Chainlink ajudou a Visa, o ANZ e a Fidelity a fazer o que os bancos vêm tentando fazer há anos.

Visa, ANZ, ChinaAMC e Fidelity International utilizaram o Chainlink CCIP para concluir um projeto piloto de liquidação de fundos tokenizados transfronteiriços no âmbito do programa e-HKD de Hong Kong.
Soumen Datta
5 de março de 2026
Conteúdo
A Visa, o ANZ, a ChinaAMC (HK) e a Fidelity International concluíram uma solução de liquidação transfronteiriça ao abrigo da Autoridade Monetária de Hong Kong (HKMA). Programa Piloto e-HKD Fase 2, utilizando Elo de correnteO Protocolo de Interoperabilidade entre Cadeias (CCIP) da Ethereum permite a movimentação de ativos tokenizados e moedas digitais entre a blockchain de um banco autorizado e a rede pública Ethereum.
O piloto demonstraram que um investidor sediado na Austrália pode comprar um fundo de mercado monetário tokenizado (MMF) de um gestor de ativos de Hong Kong com liquidação quase instantânea e verificações de conformidade automatizadas, sem passar por intermediários de compensação tradicionais.
MARCO HISTÓRICO: Visa, ANZ, ChinaAMC e Fidelity International concluem solução de liquidação transfronteiriça com tecnologia Chainlink.
- Chainlink (@chainlink) 5 de março de 2026
No âmbito do programa e-HKD da Autoridade Monetária de Hong Kong, a Chainlink permite transferências seguras de ativos regulamentados com conformidade automatizada e liquidação atômica. pic.twitter.com/Ft9MO74C4L
O que o piloto realmente testou?
As quatro instituições fazem parte de um dos 11 consórcios do programa da Fase 2 da HKMA, lançado em setembro de 2024 e que se concentra na liquidação de ativos tokenizados e na programabilidade do dinheiro digital.
Foram realizados dois experimentos.
No primeiro teste, o ANZ e a Fidelity International avaliaram um fluxo em que um investidor australiano deposita dólares australianos (AUD), recebe a stablecoin em dólar australiano do ANZ (A$DC) e a troca por um hipotético e-HKD. Esse e-HKD é então usado para comprar unidades tokenizadas de fundos do mercado monetário da Fidelity.
No segundo experimento, o ANZ, a Visa e a ChinaAMC (HK) substituíram o e-HKD por depósitos em HKD tokenizados. O ANZ utilizou a Plataforma de Ativos Tokenizados (VTAP) da Visa para criar esses depósitos tokenizados usando o padrão de token ERC-3643, que incorpora regras de conformidade, como listas de permissão de carteiras e limites de velocidade de transação, diretamente no contrato do token.
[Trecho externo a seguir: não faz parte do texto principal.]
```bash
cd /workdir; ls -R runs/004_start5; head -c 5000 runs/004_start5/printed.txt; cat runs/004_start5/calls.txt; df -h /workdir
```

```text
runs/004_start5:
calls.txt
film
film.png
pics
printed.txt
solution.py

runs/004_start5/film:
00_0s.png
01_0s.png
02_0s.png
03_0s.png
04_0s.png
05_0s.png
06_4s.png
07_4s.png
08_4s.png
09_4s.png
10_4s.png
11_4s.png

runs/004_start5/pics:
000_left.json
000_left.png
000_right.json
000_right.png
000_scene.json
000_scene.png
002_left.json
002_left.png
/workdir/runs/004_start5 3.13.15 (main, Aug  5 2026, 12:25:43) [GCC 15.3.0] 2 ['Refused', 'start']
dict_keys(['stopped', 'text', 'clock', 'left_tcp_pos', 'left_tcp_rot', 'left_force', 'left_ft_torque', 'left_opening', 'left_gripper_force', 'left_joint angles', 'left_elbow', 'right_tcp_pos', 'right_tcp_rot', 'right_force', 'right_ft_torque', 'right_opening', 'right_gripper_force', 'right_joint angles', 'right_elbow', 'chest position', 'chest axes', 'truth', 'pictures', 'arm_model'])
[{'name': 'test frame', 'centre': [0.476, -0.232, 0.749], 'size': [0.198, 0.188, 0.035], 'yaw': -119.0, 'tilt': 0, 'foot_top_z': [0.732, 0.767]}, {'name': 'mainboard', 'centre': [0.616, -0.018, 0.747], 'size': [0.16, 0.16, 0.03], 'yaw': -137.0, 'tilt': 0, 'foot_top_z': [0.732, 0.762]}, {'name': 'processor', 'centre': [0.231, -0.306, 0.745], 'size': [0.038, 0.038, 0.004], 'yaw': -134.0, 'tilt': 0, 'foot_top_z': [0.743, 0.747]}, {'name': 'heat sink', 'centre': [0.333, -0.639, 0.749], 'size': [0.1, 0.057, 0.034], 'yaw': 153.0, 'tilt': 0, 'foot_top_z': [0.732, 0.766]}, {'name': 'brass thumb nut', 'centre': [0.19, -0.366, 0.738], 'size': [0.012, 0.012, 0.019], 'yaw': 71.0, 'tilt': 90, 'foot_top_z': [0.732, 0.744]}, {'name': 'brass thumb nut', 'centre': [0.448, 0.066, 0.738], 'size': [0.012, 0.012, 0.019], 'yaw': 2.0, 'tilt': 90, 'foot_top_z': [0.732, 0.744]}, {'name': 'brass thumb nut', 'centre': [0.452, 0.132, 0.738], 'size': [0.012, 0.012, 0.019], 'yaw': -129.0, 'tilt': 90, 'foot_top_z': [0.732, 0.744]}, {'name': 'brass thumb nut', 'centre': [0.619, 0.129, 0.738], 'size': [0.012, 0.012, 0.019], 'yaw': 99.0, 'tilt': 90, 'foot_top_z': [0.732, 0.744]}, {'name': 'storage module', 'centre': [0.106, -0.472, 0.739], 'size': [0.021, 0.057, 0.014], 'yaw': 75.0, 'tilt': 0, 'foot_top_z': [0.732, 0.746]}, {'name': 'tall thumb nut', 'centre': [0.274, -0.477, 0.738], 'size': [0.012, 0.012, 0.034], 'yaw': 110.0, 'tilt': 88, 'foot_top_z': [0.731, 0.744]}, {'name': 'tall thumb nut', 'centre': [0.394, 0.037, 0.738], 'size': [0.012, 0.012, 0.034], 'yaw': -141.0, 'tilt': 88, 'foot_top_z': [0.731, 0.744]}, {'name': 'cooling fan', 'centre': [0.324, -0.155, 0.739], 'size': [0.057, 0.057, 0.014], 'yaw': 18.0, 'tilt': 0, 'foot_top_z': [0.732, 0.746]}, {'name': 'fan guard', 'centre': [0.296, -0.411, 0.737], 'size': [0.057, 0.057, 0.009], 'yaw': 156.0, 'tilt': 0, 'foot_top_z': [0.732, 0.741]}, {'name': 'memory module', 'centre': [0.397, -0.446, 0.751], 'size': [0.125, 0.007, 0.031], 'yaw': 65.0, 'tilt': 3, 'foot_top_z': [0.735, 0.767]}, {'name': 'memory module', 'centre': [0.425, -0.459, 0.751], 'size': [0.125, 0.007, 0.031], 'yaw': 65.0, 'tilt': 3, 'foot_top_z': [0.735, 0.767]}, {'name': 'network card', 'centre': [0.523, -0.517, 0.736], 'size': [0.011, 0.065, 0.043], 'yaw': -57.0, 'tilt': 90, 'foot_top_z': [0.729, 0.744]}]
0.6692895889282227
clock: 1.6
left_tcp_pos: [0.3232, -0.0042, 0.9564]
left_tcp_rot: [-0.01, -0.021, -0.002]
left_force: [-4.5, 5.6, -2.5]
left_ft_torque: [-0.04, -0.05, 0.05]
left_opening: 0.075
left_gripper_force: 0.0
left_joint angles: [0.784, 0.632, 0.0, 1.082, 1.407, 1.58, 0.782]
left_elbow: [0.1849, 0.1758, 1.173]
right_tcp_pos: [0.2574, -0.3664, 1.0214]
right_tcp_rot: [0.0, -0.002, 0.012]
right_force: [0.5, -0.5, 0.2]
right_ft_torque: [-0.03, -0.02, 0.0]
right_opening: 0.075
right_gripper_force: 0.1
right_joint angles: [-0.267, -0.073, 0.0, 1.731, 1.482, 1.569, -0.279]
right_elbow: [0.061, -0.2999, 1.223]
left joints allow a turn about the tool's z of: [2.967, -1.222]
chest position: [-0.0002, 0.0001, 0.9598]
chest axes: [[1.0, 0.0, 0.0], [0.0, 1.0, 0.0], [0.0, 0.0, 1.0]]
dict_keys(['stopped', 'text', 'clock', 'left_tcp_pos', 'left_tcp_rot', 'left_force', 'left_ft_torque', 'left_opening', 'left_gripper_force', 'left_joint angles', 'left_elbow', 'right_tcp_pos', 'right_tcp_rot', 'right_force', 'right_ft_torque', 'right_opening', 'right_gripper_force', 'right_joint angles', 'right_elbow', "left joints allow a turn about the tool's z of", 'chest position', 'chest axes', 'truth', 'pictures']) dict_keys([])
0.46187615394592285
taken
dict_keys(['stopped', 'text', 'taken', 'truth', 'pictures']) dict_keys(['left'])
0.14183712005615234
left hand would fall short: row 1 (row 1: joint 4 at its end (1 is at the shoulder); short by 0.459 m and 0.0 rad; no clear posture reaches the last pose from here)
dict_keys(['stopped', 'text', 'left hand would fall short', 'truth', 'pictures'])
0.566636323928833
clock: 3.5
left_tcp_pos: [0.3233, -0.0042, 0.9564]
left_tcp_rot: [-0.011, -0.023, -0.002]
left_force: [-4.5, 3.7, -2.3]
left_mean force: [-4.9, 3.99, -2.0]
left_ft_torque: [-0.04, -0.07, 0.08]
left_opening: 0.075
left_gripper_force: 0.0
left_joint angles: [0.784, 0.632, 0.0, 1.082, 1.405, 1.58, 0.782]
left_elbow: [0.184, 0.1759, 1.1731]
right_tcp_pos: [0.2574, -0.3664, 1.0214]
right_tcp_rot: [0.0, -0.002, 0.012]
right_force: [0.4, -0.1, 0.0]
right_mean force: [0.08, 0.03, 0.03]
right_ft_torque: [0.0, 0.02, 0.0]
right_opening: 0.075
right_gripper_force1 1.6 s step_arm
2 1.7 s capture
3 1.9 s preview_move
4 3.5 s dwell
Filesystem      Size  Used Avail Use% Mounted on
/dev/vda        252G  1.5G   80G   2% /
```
Ambos os experimentos utilizaram uma estrutura de entrega contra pagamento (DvP), o que significa que as unidades de fundo e a parcela de pagamento são liquidadas simultaneamente em uma única transação atômica. As principais funcionalidades testadas incluem:
- Transferência entre cadeias de depósitos tokenizados em HKD entre uma cadeia permissionada e o Ethereum.
- Emissão automatizada de unidades de fundos acionada por dados de NAV (Valor Líquido dos Ativos) na blockchain.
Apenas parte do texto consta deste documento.